The global agriculture giant Cargill has admitted that commodities companies will not meet their stated goal of stopping deforestation for farmland by 2020.
Cargill was among more than 50 companies that signed up to the New York Declaration on Forests in 2014, agreeing to eliminate the conversion of forests for the production of soybeans, palm oil, paper and beef by next year. However, in a blogpost, the company’s chief executive officer Dave MacLennan admitted that the pledge is likely to fail.
“Despite our collective efforts, industry is poised to fall short of a 2020 goal to eliminate deforestation in key supply chains, including beef, soy and palm oil. That is hard for me to admit – but it is not a reason to stop taking critical action,” MacLennan said.

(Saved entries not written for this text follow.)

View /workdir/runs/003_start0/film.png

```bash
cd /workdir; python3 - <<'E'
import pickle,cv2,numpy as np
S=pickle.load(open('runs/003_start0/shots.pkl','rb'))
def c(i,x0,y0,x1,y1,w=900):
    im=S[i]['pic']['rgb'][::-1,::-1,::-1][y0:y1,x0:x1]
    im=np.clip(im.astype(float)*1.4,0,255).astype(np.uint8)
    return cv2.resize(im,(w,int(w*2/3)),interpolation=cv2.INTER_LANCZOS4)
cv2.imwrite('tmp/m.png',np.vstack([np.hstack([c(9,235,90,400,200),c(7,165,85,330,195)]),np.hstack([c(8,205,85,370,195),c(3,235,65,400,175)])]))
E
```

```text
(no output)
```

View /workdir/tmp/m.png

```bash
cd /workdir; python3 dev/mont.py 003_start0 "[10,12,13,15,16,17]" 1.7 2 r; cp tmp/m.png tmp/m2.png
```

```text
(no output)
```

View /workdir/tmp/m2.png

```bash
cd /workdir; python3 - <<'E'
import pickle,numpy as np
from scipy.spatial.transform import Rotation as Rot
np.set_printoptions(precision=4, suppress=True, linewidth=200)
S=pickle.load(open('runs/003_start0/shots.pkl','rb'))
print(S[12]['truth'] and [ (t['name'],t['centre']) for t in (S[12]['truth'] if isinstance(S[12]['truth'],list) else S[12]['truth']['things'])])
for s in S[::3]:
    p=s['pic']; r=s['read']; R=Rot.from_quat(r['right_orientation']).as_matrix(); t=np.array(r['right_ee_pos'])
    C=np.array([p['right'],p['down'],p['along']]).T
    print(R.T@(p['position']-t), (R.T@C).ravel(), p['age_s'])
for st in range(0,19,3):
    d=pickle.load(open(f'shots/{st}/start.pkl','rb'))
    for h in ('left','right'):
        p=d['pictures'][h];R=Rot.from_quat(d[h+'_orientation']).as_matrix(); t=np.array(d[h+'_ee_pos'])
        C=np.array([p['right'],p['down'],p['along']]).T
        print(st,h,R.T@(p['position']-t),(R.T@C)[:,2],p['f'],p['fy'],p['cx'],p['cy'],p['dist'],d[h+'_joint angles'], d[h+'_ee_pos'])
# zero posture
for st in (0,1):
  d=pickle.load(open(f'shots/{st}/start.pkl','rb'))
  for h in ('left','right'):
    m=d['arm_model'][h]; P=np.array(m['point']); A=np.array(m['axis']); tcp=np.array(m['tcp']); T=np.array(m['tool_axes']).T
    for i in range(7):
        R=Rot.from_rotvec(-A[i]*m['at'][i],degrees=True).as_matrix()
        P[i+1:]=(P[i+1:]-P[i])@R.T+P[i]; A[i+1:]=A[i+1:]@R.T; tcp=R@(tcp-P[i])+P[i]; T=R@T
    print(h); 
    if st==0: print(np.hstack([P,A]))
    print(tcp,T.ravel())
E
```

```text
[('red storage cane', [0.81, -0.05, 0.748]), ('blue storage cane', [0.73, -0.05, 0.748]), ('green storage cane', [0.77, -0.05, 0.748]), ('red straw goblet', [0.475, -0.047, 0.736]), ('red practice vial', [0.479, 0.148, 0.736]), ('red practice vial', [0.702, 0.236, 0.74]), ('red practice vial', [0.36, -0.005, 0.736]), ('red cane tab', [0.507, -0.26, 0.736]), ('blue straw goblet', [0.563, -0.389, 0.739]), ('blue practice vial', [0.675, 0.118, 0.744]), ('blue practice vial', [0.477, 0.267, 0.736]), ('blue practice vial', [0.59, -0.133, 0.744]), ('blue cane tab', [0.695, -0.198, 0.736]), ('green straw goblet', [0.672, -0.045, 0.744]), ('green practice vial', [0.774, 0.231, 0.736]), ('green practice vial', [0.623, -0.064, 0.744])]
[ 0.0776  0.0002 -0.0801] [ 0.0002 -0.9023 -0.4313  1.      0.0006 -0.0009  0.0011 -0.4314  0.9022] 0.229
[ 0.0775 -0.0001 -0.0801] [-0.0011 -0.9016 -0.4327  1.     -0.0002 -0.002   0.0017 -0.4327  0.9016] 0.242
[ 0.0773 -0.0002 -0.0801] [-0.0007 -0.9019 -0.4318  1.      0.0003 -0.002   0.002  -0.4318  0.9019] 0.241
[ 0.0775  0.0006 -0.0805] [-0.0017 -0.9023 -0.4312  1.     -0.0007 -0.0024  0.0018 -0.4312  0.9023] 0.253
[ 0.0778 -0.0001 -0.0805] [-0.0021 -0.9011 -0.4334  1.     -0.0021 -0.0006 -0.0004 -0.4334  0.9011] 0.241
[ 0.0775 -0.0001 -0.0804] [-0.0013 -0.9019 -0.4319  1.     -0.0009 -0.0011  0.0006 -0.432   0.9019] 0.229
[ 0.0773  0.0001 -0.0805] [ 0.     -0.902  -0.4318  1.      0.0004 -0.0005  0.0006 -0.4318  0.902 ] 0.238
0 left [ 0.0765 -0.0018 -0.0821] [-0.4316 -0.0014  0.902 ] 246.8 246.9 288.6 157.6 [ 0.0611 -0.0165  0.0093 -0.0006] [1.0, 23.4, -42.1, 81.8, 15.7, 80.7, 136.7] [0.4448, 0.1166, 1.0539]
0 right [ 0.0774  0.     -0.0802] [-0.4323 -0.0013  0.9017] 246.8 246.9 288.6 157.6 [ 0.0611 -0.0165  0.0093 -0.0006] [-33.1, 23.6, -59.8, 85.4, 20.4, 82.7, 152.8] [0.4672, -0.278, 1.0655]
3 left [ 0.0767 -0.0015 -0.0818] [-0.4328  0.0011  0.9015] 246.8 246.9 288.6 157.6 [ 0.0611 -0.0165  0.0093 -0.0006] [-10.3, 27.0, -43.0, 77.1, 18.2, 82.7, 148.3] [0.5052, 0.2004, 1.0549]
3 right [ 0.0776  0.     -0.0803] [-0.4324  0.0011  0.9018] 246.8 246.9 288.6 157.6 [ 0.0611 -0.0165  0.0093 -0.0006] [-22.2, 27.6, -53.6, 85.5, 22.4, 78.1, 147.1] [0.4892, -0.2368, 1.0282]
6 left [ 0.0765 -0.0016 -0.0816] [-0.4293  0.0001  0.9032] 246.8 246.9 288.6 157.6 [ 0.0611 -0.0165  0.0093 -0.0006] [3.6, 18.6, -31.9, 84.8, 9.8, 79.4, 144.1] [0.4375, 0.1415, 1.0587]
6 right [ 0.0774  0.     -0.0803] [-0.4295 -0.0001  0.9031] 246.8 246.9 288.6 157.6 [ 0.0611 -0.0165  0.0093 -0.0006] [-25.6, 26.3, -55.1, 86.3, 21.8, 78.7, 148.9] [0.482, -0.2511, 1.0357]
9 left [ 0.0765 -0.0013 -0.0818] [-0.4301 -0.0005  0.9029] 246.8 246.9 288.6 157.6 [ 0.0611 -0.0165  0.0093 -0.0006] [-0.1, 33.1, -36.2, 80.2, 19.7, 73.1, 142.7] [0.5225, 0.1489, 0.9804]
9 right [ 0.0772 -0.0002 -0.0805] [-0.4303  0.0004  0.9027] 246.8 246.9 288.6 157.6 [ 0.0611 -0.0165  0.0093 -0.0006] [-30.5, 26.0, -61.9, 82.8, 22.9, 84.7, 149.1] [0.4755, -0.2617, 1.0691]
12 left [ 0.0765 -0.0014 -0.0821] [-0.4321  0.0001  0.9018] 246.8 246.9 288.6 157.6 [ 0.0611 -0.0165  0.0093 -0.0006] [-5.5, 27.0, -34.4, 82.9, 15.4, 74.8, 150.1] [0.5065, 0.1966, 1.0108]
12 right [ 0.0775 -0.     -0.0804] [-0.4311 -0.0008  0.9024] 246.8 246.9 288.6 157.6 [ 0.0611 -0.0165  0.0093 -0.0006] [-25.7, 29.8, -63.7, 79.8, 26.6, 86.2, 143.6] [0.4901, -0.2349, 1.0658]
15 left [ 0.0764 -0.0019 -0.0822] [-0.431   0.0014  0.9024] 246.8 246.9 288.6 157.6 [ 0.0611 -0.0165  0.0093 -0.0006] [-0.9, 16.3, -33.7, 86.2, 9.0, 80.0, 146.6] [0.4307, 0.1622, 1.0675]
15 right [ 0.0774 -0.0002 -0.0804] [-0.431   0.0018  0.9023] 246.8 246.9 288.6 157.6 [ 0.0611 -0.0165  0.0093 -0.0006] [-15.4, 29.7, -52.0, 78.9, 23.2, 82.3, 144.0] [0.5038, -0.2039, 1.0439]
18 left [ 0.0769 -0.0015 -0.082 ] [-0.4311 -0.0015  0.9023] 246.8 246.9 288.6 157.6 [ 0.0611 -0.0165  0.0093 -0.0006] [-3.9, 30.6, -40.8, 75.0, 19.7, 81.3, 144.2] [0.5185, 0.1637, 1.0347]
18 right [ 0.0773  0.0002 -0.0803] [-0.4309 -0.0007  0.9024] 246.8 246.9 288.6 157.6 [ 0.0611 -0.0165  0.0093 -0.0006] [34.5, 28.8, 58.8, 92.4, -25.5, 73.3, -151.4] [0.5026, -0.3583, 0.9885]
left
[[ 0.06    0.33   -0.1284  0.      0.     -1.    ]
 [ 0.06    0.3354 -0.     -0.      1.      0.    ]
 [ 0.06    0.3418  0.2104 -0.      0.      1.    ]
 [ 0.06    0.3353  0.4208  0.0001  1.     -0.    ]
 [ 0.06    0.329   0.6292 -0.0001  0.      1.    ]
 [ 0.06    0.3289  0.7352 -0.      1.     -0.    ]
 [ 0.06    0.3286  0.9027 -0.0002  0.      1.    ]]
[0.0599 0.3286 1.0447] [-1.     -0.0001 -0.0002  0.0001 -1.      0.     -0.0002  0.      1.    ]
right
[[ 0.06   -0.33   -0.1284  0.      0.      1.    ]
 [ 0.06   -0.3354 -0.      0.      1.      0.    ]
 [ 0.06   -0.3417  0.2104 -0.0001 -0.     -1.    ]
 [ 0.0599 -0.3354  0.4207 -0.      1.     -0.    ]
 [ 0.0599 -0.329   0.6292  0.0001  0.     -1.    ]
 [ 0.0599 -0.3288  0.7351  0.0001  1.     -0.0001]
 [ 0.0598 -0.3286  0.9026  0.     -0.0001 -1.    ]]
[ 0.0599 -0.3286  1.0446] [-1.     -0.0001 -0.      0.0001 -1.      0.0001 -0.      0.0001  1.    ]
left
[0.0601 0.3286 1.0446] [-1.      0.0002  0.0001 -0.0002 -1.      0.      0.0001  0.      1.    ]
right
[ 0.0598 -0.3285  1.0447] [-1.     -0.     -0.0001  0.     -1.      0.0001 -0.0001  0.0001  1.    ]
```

Last week, Greenpeace warned that the pledge would fail, and said that consumer goods companies would be responsible for the destruction of 50 million hectares of forests between 2010 and 2020.
Deforestation for soy production in Brazil’s Cerrado region has proved particularly difficult to stop, Cargill said. The country’s new government under Jair Bolsonaro has promised to remove environmental protections and support the agriculture sector’s expansion.
MacLennan said that Cargill cannot solve the challenges in Brazil alone, and that unilaterally deciding to stop sourcing soy from the Cerrado region would simply push farmers to sell to other buyers.
“We will convene the best and brightest minds to identify innovative solutions to end deforestation, starting with the soy industry in Brazil,” he said. “It will take collective action to solve this problem, not merely shift it to another company’s supply chain.”